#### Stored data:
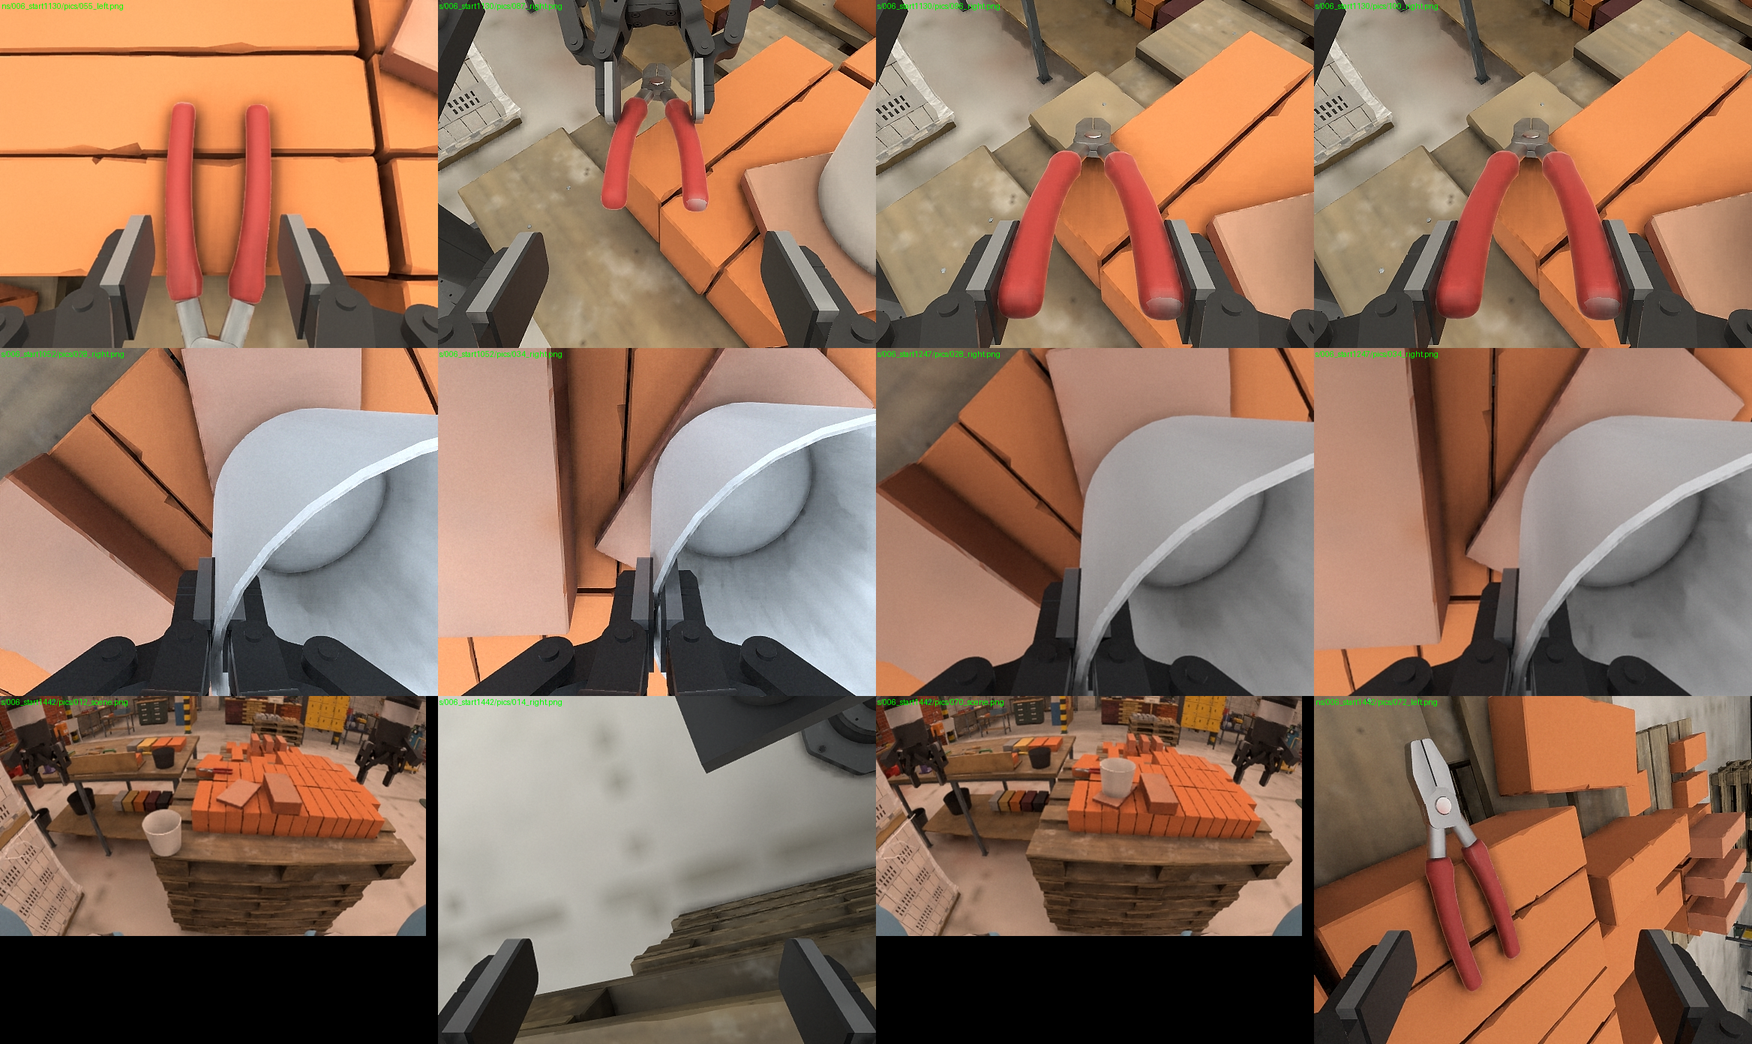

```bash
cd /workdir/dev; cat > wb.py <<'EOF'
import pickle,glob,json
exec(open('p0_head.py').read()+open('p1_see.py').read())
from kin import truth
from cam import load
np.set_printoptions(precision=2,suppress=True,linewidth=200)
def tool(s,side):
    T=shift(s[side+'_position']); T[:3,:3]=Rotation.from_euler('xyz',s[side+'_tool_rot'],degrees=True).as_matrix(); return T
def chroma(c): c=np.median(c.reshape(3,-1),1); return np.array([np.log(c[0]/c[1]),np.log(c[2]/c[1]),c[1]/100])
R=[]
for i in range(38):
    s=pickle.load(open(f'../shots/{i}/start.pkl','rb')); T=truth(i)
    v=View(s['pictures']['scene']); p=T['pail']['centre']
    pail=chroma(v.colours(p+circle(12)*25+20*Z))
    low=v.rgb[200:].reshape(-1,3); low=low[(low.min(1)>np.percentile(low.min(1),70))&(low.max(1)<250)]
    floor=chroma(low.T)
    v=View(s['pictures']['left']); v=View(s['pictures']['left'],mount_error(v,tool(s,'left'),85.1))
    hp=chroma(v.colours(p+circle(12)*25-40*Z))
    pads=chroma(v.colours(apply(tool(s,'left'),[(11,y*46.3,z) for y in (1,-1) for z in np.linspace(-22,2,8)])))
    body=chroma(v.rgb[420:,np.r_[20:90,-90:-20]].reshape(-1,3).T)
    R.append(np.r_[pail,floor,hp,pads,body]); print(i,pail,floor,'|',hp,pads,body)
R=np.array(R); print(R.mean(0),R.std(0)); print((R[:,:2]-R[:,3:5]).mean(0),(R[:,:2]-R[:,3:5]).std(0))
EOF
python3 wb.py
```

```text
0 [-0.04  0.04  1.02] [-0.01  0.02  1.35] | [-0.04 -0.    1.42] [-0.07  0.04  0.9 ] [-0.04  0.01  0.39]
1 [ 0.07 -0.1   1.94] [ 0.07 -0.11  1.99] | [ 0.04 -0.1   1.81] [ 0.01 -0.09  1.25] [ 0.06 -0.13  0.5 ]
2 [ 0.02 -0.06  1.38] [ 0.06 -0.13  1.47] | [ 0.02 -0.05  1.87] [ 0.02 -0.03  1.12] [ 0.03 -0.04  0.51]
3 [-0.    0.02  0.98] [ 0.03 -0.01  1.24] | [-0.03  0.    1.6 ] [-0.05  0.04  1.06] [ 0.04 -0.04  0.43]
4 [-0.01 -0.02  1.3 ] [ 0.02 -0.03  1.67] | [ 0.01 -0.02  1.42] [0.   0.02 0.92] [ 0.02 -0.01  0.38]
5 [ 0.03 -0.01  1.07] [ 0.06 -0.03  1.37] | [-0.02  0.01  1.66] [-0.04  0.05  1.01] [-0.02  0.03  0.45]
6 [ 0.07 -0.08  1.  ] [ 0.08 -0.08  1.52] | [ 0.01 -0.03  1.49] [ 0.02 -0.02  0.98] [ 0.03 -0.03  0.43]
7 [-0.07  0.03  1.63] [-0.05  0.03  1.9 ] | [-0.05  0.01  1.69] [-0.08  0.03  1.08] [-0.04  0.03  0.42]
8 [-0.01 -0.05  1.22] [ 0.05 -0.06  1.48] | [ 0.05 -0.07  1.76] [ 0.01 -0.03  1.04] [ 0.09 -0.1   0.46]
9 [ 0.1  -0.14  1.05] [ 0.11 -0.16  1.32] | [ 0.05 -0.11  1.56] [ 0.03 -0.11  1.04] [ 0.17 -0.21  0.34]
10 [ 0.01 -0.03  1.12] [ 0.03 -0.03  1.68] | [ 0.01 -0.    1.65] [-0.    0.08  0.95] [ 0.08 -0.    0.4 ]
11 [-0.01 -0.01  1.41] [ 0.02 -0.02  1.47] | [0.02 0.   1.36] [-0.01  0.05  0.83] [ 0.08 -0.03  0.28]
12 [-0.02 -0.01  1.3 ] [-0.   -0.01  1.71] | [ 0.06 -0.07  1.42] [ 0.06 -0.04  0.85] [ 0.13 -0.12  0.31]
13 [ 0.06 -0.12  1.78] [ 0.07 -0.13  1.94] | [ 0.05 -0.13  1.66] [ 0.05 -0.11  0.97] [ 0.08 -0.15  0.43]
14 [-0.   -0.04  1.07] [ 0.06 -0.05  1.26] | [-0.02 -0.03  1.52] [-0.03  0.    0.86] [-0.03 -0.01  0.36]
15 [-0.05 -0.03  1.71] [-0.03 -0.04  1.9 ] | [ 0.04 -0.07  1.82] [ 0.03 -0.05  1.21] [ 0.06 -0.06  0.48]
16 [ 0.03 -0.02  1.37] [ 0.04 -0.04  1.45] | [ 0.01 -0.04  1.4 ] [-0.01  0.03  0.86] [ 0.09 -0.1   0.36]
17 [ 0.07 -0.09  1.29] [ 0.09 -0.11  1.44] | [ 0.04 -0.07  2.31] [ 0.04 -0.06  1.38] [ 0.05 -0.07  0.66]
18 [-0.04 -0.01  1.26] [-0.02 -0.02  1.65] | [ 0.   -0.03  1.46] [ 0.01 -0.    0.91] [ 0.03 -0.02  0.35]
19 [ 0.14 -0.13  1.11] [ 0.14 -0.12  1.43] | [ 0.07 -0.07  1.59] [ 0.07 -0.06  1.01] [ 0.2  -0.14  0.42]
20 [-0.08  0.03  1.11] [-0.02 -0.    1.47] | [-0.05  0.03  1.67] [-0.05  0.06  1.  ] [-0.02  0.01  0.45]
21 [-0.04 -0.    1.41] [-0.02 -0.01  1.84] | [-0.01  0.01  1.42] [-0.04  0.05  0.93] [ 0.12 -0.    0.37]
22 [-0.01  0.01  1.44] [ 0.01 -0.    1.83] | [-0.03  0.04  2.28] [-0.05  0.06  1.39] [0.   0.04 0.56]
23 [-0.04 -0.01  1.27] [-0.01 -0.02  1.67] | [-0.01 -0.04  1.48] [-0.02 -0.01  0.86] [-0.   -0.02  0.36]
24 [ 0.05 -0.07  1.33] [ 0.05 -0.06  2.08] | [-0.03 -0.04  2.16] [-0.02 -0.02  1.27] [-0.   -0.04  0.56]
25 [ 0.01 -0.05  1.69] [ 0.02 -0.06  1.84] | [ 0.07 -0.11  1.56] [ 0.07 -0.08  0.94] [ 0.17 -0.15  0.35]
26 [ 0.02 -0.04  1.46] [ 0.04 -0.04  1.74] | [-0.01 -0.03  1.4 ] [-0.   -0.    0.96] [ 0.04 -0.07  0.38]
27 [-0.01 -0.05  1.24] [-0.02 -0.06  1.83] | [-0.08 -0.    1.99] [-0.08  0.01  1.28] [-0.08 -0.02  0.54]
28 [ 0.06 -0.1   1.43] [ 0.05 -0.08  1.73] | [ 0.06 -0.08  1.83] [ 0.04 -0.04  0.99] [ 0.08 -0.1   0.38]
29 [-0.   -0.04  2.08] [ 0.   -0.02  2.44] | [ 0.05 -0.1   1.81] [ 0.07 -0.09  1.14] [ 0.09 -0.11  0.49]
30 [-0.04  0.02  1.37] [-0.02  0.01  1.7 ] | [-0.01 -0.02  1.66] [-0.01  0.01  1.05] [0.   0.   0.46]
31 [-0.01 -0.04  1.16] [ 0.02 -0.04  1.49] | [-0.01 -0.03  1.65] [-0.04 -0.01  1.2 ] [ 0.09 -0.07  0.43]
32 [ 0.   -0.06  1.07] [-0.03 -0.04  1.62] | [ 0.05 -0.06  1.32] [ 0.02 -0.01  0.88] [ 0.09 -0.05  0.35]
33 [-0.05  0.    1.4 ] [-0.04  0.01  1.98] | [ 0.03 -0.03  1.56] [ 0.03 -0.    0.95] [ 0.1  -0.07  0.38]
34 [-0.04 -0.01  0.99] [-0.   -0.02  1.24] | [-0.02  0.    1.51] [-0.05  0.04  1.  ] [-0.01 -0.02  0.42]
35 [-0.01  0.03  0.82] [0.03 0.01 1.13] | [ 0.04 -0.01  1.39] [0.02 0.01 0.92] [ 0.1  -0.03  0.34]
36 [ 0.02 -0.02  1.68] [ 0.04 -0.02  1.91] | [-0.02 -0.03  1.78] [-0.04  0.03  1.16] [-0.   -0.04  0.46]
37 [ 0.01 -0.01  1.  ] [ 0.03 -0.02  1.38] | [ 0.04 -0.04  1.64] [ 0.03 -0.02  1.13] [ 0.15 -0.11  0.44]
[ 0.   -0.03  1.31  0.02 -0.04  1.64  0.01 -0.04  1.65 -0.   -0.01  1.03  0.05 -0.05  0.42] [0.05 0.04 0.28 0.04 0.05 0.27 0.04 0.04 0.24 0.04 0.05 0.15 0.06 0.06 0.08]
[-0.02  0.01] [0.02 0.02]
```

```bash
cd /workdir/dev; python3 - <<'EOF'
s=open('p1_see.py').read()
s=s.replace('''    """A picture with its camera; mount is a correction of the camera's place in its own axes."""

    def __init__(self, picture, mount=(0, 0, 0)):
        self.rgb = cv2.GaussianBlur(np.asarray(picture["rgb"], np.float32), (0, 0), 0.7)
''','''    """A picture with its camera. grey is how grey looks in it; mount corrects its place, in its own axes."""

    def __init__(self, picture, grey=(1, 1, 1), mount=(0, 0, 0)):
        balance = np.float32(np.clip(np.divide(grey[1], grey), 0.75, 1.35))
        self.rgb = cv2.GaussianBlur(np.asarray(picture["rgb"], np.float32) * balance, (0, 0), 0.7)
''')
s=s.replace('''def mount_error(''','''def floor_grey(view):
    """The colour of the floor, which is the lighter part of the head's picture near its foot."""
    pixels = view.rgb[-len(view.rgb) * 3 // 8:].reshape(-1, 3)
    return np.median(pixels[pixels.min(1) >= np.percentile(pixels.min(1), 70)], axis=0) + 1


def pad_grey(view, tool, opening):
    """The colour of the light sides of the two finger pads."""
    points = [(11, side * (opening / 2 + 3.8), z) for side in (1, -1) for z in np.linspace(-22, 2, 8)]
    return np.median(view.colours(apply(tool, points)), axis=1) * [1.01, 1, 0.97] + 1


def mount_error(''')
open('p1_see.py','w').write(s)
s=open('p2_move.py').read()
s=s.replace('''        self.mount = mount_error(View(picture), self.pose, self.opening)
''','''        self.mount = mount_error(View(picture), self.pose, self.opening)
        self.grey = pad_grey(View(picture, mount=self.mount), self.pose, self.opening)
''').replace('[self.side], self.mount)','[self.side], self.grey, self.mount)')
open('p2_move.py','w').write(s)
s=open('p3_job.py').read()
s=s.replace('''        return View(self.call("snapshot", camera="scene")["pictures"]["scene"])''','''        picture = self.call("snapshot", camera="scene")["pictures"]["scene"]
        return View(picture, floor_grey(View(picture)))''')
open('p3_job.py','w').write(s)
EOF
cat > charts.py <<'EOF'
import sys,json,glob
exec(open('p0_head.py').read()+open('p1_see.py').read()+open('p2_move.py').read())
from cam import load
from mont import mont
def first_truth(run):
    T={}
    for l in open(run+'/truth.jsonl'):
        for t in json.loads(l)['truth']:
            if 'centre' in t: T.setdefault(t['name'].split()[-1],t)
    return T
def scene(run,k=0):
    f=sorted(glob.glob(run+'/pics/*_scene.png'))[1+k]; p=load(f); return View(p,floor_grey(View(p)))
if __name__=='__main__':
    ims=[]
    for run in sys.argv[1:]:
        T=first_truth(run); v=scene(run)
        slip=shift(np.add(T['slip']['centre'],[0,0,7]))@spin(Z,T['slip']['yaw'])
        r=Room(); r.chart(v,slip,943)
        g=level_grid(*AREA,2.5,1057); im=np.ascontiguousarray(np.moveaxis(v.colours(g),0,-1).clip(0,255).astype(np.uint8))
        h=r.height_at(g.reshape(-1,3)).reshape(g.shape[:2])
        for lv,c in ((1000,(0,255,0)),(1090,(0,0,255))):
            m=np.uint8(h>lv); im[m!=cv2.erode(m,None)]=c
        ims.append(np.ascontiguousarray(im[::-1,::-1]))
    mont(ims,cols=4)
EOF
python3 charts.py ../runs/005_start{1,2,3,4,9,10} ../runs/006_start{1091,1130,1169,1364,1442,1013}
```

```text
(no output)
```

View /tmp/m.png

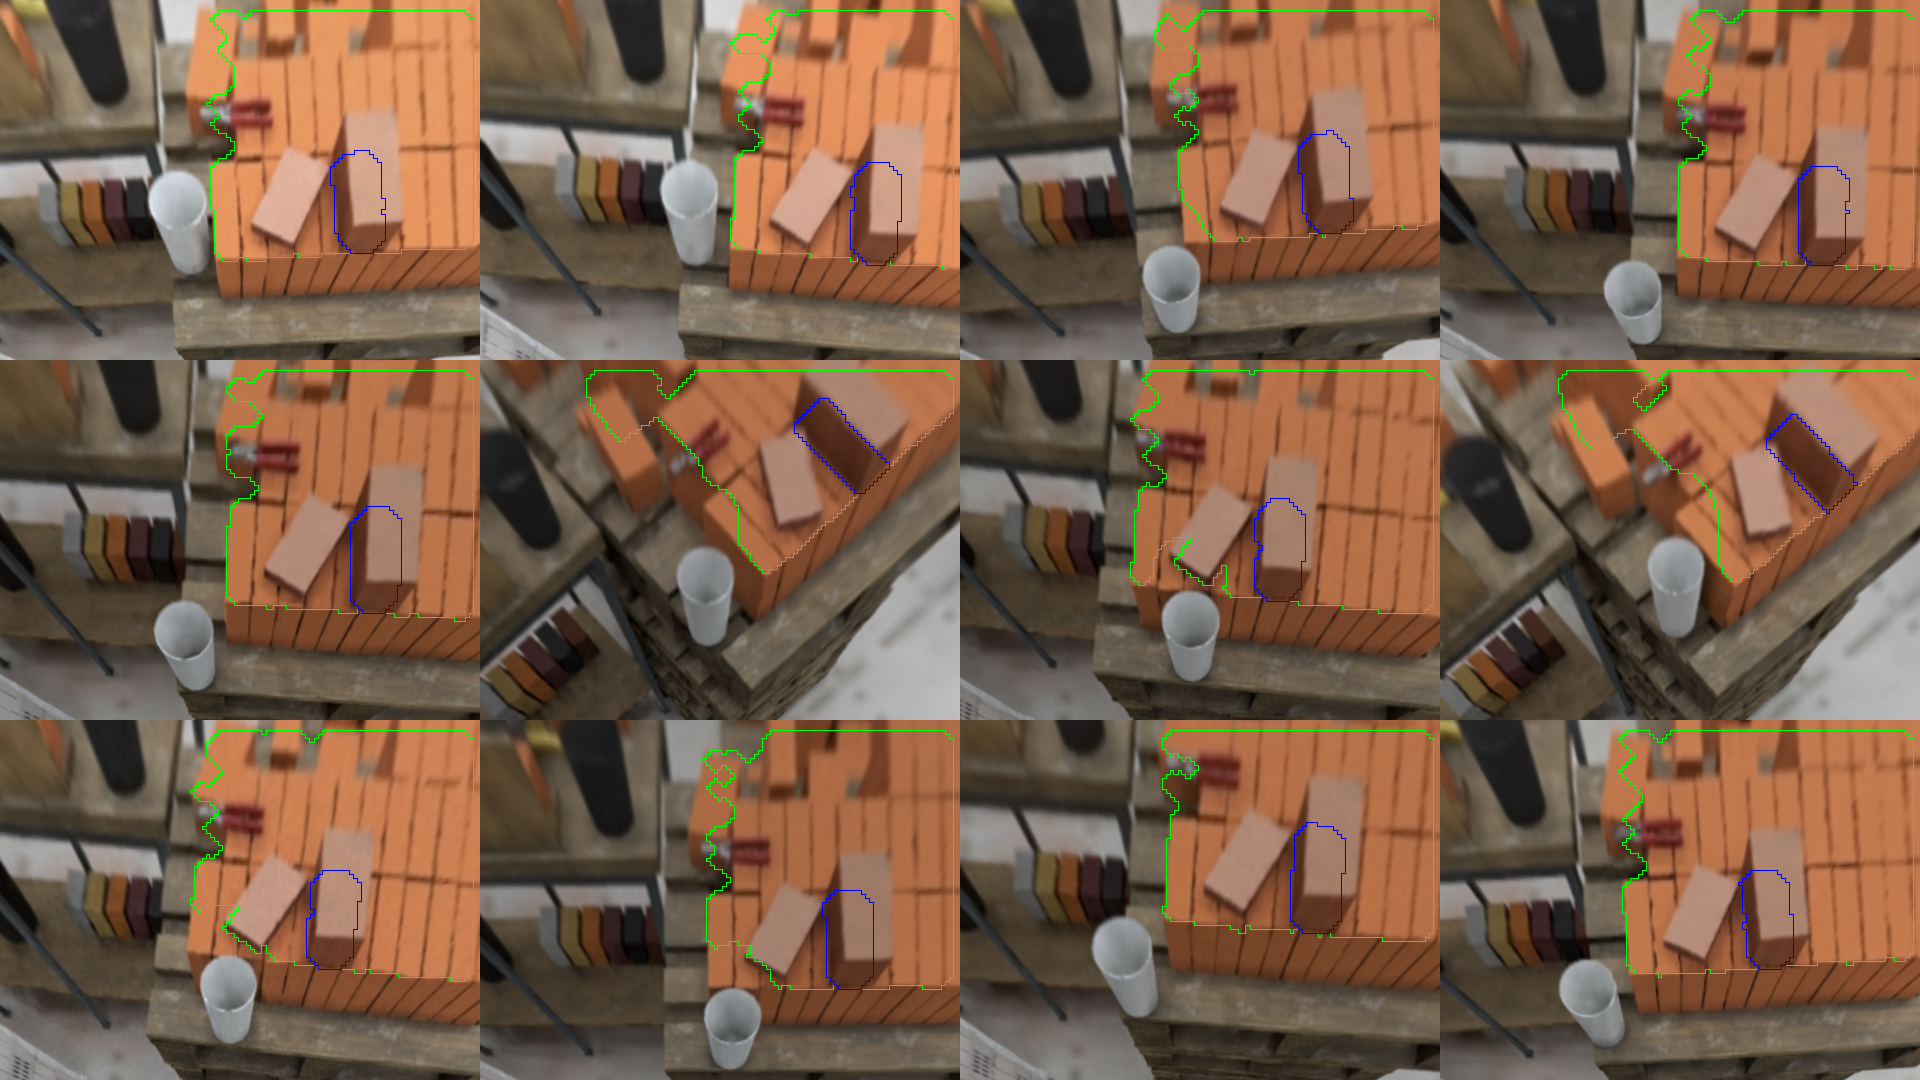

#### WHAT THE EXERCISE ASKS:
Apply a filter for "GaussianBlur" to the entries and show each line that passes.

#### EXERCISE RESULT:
        self.rgb = cv2.GaussianBlur(np.asarray(picture["rgb"], np.float32), (0, 0), 0.7)
        self.rgb = cv2.GaussianBlur(np.asarray(picture["rgb"], np.float32) * balance, (0, 0), 0.7)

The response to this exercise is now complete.